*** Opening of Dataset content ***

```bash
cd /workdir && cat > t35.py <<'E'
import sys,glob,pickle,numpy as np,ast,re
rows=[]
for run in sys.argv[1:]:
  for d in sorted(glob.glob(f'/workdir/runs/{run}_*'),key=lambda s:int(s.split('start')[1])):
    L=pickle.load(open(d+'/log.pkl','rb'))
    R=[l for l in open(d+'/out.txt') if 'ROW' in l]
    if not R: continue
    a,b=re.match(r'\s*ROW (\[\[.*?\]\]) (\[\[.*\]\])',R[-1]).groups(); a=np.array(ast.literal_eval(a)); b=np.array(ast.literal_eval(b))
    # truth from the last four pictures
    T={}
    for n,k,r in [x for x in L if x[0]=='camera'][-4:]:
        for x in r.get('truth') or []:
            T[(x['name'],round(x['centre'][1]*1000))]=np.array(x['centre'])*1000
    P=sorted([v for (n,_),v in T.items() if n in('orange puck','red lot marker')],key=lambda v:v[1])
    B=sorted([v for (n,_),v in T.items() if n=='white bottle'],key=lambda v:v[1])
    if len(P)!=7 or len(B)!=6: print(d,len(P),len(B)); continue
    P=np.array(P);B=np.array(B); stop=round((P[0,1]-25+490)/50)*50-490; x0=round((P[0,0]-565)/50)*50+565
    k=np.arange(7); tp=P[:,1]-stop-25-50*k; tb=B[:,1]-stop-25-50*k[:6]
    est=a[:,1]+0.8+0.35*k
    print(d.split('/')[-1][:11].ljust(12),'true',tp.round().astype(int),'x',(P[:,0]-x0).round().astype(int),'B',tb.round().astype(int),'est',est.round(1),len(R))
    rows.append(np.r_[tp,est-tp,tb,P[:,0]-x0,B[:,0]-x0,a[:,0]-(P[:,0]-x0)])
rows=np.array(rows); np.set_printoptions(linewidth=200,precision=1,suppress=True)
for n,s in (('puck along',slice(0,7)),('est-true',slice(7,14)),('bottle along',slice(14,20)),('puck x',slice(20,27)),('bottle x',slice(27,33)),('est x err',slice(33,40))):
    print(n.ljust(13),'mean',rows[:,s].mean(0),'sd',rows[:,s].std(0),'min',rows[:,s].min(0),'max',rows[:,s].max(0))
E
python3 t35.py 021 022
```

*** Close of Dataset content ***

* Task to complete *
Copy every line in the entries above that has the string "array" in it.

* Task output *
    a,b=re.match(r'\s*ROW (\[\[.*?\]\]) (\[\[.*\]\])',R[-1]).groups(); a=np.array(ast.literal_eval(a)); b=np.array(ast.literal_eval(b))
            T[(x['name'],round(x['centre'][1]*1000))]=np.array(x['centre'])*1000
    P=np.array(P);B=np.array(B); stop=round((P[0,1]-25+490)/50)*50-490; x0=round((P[0,0]-565)/50)*50+565
rows=np.array(rows); np.set_printoptions(linewidth=200,precision=1,suppress=True)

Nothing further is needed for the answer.